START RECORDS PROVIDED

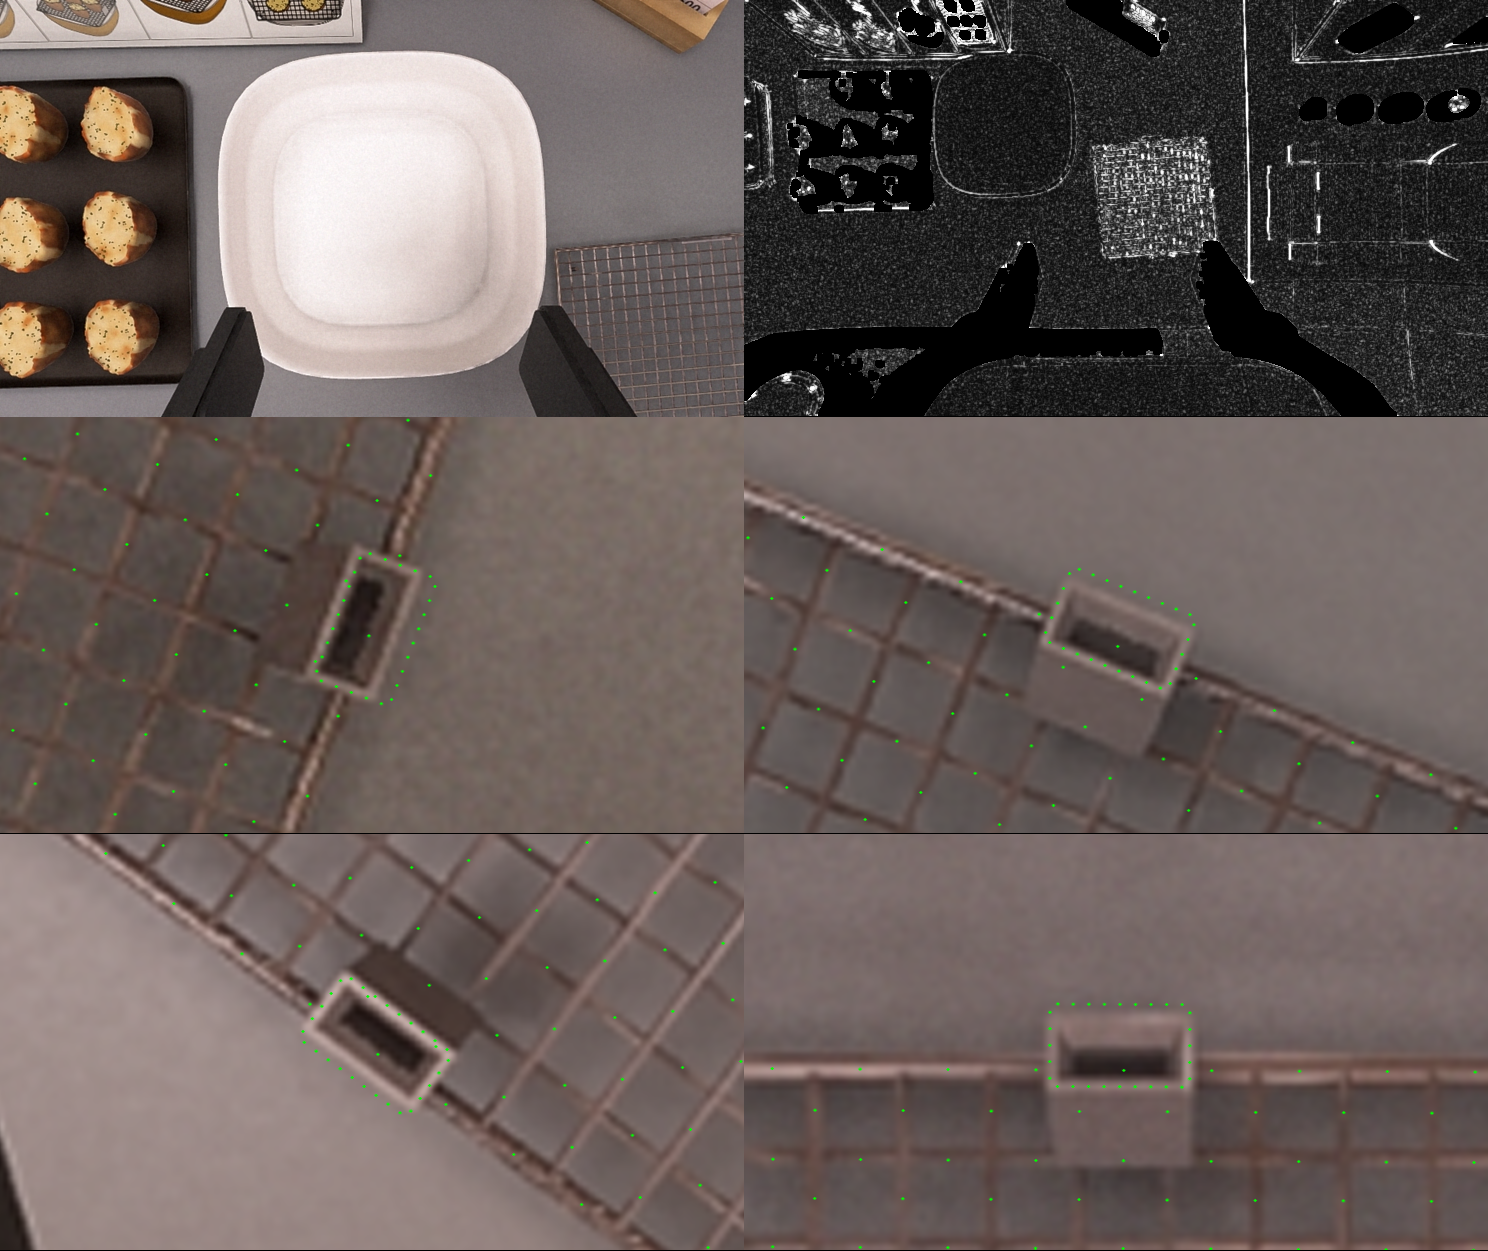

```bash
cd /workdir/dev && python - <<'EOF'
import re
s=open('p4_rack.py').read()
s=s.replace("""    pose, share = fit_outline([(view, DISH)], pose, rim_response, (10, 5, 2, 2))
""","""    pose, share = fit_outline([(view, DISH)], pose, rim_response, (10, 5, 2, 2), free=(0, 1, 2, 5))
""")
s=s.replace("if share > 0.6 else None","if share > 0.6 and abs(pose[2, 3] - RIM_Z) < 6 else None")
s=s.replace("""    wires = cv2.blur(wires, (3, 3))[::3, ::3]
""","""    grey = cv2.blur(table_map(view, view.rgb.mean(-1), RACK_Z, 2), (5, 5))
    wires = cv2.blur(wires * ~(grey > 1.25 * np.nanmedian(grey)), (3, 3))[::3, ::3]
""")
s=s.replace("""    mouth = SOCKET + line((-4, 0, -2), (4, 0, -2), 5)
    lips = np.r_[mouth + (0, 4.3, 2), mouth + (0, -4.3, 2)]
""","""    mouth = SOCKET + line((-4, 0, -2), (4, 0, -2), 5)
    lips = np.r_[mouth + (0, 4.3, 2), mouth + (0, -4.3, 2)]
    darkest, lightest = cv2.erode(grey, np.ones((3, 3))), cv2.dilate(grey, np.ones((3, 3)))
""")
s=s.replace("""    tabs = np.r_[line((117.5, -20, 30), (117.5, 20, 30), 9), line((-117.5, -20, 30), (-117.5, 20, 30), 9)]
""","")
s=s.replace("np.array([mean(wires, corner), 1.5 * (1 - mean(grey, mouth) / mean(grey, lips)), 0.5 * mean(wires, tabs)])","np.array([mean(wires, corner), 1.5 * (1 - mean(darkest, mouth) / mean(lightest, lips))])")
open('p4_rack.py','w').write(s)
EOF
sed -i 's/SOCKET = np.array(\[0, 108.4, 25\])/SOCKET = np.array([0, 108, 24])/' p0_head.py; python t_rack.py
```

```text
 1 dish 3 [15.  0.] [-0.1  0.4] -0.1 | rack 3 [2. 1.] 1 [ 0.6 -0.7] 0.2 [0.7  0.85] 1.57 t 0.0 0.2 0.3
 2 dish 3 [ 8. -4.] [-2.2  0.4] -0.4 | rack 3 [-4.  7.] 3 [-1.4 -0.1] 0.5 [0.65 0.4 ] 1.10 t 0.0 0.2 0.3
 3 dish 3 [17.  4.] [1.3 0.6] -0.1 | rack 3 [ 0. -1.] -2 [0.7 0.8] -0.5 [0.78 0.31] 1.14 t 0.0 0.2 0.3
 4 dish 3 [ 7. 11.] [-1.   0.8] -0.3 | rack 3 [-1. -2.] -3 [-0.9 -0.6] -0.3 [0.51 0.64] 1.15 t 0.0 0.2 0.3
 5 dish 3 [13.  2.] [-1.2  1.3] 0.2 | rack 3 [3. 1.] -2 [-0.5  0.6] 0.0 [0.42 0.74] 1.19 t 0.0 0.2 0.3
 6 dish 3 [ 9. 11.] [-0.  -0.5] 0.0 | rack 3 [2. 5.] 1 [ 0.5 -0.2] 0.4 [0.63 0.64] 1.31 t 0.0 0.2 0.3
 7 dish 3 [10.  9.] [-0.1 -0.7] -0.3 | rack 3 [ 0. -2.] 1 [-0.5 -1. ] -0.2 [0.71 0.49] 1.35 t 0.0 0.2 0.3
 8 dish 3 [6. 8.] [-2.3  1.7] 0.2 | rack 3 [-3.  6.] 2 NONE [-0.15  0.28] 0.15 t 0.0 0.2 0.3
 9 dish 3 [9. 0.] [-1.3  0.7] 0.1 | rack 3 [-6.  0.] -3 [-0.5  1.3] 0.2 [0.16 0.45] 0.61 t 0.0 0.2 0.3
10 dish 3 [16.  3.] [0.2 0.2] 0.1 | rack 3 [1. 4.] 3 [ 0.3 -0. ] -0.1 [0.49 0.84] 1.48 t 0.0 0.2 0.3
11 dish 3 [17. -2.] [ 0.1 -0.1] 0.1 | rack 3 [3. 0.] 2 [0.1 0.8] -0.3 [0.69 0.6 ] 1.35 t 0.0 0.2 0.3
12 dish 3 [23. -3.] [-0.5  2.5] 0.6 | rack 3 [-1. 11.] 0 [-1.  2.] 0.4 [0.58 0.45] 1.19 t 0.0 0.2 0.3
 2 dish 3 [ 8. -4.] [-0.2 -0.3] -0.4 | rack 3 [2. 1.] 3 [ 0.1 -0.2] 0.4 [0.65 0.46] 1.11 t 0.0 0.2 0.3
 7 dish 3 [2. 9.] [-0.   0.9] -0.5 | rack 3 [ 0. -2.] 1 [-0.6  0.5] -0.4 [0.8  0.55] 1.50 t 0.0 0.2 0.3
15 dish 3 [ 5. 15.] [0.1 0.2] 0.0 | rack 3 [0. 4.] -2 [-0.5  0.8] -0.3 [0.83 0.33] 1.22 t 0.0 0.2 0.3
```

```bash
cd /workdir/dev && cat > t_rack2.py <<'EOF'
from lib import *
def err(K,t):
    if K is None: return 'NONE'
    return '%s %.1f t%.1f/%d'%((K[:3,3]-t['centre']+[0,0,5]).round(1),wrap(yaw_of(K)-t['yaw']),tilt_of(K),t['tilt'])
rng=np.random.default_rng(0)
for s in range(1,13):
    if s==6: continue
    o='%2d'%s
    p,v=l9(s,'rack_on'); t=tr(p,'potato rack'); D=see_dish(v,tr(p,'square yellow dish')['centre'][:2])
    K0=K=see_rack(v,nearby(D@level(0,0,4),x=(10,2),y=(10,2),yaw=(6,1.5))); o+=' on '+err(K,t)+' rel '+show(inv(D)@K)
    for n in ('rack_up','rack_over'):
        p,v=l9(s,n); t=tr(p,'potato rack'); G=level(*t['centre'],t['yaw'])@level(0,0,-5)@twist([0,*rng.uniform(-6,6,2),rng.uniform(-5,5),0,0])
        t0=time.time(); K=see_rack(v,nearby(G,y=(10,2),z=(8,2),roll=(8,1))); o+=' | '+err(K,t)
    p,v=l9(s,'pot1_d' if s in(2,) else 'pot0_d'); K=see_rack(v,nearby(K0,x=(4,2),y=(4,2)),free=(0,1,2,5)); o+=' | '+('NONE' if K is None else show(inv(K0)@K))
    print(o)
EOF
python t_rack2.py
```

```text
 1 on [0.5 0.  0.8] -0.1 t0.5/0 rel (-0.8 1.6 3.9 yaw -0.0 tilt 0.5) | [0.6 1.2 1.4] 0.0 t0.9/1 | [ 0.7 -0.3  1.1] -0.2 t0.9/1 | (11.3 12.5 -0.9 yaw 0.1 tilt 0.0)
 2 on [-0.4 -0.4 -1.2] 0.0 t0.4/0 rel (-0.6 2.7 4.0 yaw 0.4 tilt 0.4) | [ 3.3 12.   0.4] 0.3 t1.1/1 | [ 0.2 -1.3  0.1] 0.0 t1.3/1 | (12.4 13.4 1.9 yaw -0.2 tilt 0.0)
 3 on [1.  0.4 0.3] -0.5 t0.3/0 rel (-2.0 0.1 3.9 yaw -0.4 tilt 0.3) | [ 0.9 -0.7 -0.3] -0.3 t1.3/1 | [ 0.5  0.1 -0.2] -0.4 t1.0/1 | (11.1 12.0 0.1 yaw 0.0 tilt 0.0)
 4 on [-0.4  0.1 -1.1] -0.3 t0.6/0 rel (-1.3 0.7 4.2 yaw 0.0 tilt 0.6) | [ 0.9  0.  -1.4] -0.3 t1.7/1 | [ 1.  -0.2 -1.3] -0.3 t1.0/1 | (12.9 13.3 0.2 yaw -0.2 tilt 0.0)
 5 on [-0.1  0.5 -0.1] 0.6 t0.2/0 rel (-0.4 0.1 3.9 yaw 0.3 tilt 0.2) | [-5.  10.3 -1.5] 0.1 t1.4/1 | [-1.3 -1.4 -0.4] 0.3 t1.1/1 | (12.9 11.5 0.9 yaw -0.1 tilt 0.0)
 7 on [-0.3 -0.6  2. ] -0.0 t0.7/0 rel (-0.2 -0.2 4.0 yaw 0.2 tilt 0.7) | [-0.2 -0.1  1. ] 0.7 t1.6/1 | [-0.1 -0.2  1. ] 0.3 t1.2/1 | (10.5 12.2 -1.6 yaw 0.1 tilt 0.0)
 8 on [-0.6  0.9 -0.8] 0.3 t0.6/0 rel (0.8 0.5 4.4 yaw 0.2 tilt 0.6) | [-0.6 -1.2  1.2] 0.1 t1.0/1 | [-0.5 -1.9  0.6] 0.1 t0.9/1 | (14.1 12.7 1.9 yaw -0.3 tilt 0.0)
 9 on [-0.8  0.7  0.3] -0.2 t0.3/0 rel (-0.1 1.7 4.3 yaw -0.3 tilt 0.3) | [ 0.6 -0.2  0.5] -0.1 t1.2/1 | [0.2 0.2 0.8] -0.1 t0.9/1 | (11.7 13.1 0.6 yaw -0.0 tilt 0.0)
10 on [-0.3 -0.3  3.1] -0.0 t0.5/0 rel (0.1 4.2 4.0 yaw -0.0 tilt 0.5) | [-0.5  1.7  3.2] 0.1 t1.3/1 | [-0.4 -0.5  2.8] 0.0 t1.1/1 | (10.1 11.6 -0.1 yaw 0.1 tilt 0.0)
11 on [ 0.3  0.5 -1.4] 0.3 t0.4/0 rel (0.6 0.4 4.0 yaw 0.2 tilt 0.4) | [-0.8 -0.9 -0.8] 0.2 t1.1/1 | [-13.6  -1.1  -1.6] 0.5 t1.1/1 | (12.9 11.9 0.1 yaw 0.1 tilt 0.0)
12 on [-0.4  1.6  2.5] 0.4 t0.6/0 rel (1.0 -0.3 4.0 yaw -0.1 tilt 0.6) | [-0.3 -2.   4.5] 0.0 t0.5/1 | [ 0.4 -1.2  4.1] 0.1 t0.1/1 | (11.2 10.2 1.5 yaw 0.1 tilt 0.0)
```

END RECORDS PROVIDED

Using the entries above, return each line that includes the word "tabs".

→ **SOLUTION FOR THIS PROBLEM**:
s=s.replace("""    tabs = np.r_[line((117.5, -20, 30), (117.5, 20, 30), 9), line((-117.5, -20, 30), (-117.5, 20, 30), 9)]
s=s.replace("np.array([mean(wires, corner), 1.5 * (1 - mean(grey, mouth) / mean(grey, lips)), 0.5 * mean(wires, tabs)])","np.array([mean(wires, corner), 1.5 * (1 - mean(darkest, mouth) / mean(lightest, lips))])")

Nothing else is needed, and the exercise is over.